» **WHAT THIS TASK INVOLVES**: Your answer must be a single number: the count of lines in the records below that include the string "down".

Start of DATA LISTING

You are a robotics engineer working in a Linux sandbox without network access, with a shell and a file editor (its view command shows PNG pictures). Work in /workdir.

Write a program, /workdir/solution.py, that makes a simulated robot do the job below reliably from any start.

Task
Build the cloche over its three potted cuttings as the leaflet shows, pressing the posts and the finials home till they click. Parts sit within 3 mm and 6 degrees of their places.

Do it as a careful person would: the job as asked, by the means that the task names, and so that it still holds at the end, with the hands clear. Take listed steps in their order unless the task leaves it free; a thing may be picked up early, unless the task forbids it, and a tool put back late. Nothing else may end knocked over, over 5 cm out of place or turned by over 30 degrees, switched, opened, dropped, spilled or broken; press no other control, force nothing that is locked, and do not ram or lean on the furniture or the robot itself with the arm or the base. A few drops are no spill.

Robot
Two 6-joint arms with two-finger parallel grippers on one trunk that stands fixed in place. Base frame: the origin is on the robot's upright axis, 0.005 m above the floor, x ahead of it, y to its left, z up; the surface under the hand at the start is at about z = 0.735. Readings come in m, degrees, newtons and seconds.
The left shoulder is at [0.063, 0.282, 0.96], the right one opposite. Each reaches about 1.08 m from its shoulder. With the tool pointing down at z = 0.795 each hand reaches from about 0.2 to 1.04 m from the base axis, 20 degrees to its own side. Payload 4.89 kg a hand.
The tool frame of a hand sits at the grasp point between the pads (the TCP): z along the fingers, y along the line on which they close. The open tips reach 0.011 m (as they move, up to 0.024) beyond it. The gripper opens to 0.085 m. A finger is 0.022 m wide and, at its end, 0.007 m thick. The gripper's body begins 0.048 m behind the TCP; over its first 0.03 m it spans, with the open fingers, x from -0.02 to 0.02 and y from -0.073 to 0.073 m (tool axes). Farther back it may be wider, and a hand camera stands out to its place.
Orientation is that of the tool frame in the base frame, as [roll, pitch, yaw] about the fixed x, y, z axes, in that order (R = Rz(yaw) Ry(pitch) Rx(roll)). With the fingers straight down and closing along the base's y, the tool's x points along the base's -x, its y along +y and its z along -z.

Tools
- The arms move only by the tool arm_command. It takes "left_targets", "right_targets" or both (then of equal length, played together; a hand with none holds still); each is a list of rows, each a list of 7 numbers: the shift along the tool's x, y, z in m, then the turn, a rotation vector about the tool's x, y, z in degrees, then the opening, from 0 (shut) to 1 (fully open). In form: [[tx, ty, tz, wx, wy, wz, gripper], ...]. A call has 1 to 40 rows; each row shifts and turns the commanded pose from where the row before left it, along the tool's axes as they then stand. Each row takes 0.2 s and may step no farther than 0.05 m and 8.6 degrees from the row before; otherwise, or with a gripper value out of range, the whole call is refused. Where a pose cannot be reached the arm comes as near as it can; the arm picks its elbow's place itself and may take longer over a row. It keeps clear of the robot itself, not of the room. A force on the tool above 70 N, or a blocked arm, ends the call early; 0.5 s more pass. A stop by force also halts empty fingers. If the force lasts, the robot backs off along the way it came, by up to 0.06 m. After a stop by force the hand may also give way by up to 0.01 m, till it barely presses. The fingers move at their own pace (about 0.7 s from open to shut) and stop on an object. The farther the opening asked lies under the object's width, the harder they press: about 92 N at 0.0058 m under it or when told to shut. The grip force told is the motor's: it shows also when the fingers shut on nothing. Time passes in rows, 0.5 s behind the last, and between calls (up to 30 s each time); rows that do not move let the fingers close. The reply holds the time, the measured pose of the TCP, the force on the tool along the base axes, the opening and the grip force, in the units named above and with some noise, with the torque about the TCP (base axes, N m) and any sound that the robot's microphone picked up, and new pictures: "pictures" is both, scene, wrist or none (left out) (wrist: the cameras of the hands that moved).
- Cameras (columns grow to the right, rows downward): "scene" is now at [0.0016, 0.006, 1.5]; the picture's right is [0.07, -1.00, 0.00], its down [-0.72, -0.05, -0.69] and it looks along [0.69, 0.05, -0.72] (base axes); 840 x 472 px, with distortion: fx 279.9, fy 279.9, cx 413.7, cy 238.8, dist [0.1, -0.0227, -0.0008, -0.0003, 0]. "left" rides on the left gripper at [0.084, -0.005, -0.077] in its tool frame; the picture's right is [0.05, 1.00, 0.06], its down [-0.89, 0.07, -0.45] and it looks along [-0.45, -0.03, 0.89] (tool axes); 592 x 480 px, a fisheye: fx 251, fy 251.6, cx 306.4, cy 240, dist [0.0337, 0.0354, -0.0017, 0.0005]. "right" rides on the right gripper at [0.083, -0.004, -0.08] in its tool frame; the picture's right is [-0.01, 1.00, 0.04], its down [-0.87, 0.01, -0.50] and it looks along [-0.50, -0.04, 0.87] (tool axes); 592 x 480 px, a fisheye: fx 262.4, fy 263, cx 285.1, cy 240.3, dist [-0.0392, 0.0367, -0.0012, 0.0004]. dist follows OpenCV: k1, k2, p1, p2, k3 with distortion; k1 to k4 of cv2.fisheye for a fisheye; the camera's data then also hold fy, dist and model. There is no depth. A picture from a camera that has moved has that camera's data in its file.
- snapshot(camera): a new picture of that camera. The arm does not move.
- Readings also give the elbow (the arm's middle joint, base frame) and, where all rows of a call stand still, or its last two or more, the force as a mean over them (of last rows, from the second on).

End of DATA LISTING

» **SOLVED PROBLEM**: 3